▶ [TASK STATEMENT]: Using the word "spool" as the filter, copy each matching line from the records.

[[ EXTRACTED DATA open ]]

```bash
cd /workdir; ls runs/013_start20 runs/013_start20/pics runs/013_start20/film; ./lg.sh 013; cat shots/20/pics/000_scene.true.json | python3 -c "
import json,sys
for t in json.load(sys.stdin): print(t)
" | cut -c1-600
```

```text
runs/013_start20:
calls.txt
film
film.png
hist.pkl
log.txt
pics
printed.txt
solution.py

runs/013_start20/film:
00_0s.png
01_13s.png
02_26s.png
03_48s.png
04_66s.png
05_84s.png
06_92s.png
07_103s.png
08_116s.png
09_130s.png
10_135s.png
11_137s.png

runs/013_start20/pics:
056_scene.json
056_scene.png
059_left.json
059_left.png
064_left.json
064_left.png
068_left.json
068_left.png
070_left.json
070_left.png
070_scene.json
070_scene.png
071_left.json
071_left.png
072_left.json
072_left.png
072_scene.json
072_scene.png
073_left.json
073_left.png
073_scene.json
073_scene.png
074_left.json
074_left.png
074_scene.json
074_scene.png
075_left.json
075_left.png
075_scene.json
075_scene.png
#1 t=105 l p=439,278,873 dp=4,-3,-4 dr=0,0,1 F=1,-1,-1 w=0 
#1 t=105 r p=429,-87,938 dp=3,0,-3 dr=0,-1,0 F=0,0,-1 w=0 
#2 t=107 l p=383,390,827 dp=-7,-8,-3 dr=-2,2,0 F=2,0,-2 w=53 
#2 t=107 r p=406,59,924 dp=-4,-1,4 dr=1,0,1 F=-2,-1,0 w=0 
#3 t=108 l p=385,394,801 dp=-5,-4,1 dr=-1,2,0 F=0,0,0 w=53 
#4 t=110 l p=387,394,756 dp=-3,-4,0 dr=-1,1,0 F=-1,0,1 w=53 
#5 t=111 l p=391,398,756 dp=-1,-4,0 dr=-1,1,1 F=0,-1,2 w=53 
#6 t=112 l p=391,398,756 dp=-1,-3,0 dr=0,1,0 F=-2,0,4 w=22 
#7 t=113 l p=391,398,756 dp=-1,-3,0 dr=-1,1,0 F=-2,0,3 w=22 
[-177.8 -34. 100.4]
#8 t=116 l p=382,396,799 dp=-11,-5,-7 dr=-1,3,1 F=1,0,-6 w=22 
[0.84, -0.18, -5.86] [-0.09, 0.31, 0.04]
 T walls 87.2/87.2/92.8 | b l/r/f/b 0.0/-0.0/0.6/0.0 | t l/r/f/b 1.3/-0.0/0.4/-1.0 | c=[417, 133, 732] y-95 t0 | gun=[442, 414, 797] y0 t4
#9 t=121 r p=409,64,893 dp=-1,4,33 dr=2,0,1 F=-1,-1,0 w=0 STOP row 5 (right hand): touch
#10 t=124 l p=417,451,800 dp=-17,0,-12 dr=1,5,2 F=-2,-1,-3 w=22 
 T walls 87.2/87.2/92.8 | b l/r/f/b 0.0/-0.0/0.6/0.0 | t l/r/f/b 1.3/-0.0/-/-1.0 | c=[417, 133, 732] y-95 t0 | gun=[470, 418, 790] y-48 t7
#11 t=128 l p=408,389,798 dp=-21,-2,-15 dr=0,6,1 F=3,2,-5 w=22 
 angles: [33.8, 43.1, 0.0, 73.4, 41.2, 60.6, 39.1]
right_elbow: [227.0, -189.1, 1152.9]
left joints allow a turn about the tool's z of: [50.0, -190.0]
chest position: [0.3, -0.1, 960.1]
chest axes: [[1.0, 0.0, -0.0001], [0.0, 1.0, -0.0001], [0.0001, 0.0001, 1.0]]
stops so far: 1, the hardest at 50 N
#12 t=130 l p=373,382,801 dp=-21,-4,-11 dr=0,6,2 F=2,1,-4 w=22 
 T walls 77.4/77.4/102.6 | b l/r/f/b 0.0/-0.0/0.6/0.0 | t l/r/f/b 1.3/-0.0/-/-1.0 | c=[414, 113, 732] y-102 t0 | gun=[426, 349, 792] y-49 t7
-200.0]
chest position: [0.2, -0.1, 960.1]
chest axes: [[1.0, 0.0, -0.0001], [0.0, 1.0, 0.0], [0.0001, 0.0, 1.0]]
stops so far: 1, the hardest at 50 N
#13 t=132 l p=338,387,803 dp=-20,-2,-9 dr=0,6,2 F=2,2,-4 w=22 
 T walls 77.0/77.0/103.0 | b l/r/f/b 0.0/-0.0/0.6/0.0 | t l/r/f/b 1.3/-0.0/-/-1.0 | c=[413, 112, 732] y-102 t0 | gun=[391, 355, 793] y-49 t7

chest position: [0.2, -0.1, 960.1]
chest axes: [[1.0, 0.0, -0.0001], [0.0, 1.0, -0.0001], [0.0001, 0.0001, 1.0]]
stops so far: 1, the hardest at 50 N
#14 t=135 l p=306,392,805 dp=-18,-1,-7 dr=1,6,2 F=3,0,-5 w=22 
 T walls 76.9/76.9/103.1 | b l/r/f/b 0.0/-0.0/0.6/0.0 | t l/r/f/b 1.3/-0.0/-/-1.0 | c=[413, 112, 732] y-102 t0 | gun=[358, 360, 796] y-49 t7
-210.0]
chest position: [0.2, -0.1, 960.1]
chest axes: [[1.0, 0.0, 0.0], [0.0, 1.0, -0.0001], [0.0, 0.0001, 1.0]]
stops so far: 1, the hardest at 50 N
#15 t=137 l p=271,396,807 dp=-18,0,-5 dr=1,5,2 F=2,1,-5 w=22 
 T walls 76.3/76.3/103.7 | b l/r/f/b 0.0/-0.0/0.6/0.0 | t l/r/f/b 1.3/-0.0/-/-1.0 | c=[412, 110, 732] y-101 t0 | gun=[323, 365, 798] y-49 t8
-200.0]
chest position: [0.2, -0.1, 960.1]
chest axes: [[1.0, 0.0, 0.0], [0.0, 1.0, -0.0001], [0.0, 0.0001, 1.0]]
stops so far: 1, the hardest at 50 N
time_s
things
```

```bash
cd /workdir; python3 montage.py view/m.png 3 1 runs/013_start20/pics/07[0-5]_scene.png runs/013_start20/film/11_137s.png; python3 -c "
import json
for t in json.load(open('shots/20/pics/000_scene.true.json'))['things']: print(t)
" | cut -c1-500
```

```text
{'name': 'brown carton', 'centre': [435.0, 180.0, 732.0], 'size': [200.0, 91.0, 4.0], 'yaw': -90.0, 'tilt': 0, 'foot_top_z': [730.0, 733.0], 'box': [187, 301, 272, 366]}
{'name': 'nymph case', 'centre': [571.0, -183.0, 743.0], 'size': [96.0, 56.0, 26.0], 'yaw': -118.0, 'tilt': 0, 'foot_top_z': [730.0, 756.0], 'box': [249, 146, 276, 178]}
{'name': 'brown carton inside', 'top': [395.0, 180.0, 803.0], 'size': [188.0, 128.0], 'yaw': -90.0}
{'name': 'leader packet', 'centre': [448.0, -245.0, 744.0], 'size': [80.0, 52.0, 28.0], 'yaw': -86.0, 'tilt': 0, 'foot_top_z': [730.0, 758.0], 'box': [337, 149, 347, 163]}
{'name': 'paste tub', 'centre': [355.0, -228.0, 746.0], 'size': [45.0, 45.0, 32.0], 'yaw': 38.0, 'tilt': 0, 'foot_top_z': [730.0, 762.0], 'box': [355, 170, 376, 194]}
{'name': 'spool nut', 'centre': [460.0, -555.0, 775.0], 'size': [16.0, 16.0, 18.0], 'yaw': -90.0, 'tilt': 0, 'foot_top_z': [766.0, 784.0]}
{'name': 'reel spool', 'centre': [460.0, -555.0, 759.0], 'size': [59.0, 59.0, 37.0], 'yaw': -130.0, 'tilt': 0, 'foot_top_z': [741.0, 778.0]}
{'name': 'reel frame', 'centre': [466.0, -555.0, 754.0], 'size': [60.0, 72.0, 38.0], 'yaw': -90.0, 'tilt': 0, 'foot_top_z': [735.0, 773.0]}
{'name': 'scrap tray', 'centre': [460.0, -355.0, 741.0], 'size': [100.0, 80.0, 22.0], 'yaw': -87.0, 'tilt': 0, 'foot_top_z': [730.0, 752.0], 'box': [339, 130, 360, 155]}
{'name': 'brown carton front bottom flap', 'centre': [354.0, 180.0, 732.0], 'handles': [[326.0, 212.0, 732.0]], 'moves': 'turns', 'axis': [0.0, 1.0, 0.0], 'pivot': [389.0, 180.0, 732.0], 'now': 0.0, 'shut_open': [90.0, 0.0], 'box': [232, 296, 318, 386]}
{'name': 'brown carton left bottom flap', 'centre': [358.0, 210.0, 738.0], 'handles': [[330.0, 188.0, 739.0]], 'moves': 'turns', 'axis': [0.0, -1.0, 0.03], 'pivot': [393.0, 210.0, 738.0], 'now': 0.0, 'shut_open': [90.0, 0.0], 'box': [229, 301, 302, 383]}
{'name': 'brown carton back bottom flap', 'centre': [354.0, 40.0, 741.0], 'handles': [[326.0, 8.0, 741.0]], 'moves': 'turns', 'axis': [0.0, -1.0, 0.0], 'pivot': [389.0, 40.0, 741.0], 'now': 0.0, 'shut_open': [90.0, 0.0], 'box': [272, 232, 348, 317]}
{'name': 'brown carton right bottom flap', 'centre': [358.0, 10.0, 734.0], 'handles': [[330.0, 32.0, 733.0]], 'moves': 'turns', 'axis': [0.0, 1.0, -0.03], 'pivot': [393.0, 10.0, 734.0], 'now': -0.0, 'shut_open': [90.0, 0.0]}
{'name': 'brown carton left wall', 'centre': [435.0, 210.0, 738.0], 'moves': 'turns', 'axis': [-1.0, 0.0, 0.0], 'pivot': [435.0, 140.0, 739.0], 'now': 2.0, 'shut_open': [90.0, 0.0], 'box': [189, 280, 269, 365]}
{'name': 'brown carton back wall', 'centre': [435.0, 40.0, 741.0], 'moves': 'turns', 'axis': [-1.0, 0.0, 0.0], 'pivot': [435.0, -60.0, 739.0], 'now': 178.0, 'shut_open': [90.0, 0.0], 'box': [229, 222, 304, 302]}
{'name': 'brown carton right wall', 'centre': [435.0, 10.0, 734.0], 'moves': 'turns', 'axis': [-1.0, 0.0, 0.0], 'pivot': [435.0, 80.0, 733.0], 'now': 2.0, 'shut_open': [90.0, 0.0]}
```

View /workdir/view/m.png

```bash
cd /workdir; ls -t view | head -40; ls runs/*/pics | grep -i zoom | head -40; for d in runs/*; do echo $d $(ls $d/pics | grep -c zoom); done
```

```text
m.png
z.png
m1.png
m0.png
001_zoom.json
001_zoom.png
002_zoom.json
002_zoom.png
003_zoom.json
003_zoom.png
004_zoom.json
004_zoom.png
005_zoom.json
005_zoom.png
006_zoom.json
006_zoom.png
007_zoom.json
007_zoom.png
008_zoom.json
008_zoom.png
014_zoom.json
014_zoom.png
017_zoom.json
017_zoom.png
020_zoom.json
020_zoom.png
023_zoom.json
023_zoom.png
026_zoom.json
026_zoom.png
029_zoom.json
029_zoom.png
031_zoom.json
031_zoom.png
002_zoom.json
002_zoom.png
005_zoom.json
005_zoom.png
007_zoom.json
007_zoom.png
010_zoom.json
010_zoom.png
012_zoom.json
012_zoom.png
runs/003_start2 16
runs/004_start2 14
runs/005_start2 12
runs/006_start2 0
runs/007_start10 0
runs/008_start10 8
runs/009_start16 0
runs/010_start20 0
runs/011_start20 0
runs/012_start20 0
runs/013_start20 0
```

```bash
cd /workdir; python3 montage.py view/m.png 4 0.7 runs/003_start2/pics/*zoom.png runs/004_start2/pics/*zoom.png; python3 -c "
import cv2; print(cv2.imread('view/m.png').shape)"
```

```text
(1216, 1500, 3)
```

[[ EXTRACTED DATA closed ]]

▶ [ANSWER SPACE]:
{'name': 'spool nut', 'centre': [460.0, -555.0, 775.0], 'size': [16.0, 16.0, 18.0], 'yaw': -90.0, 'tilt': 0, 'foot_top_z': [766.0, 784.0]}
{'name': 'reel spool', 'centre': [460.0, -555.0, 759.0], 'size': [59.0, 59.0, 37.0], 'yaw': -130.0, 'tilt': 0, 'foot_top_z': [741.0, 778.0]}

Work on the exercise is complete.